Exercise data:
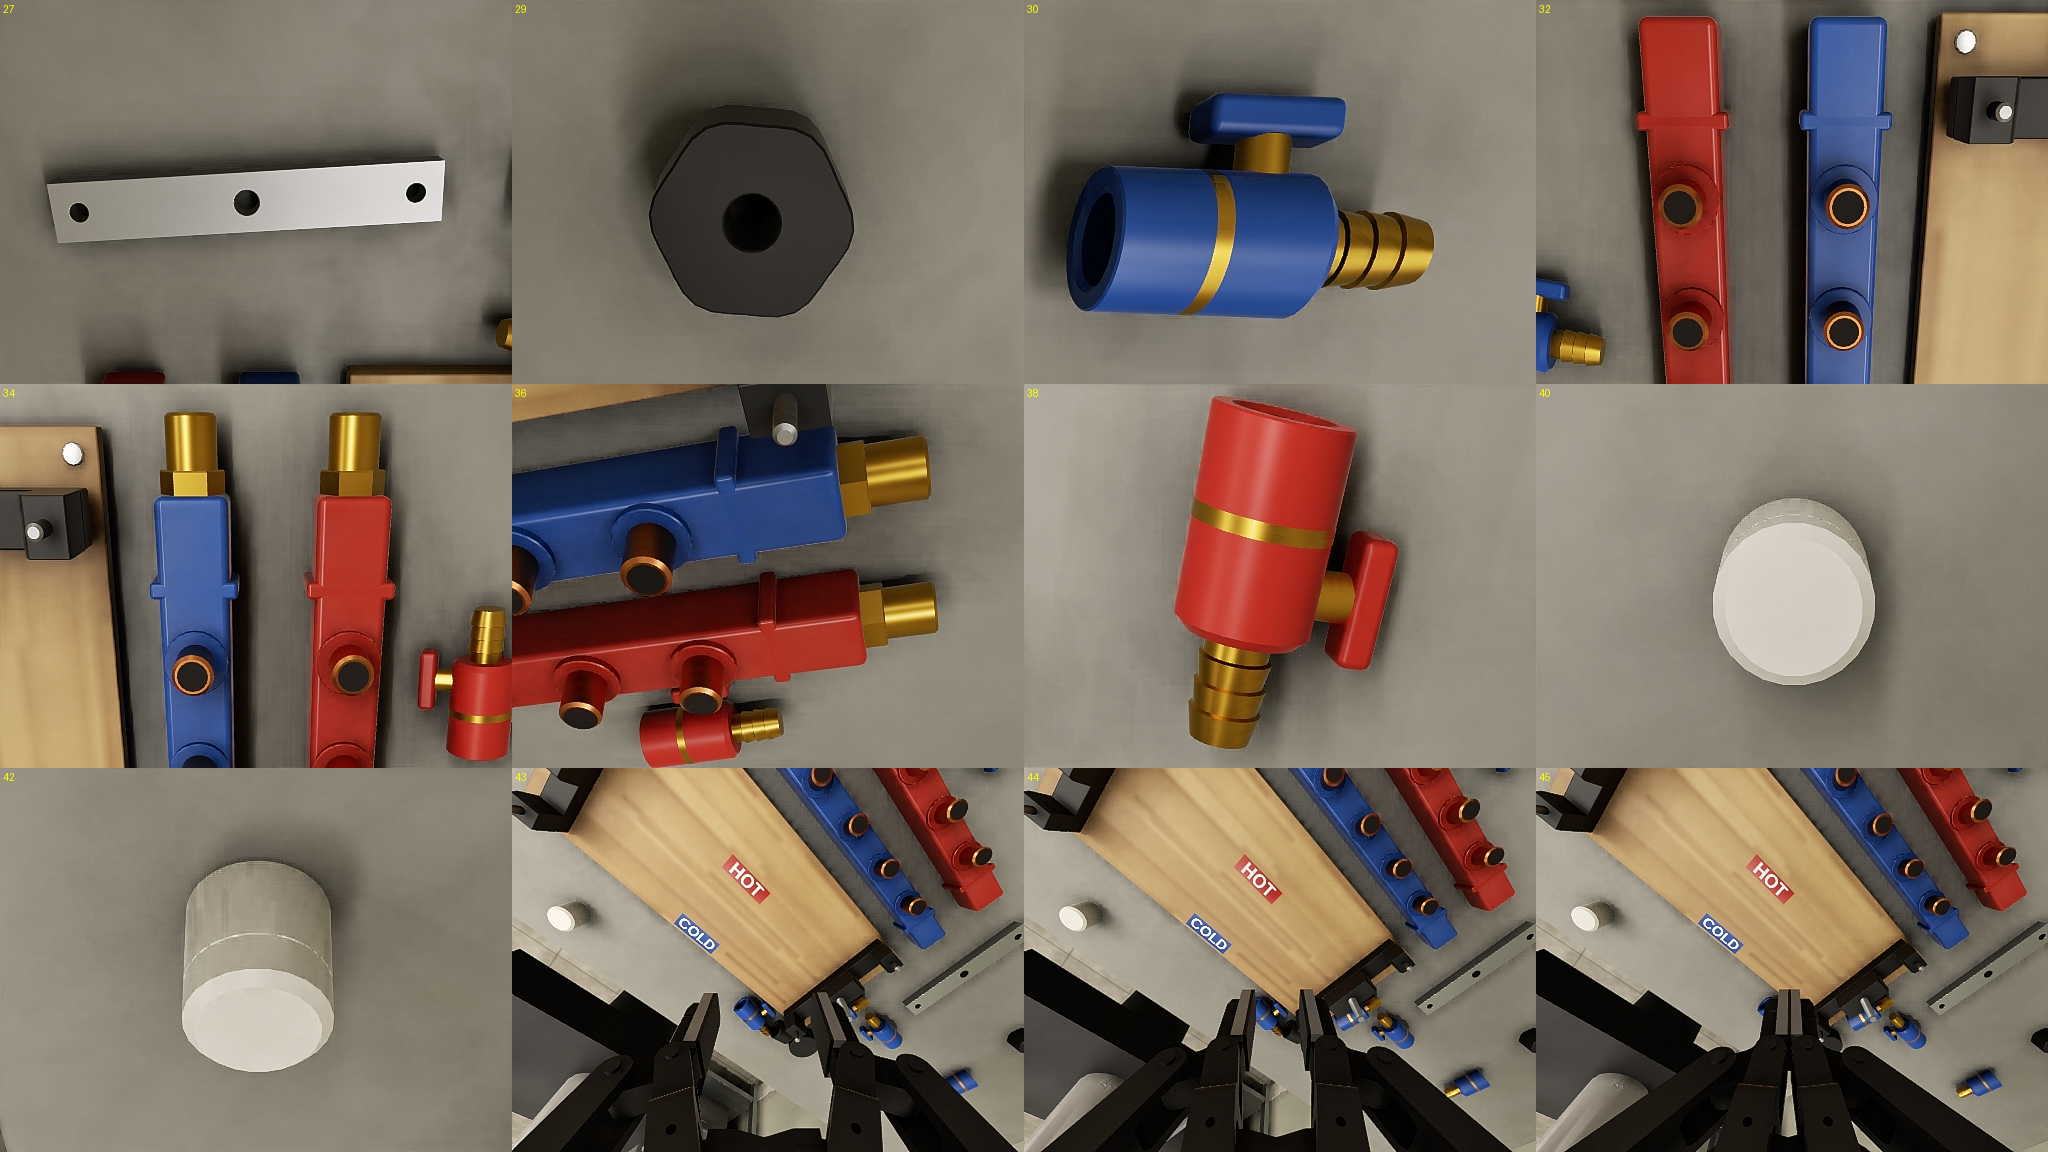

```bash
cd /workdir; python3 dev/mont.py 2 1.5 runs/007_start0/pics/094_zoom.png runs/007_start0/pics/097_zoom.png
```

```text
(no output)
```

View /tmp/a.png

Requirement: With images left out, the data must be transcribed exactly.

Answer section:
```bash
cd /workdir; python3 dev/mont.py 2 1.5 runs/007_start0/pics/094_zoom.png runs/007_start0/pics/097_zoom.png
```

```text
(no output)
```

View /tmp/a.png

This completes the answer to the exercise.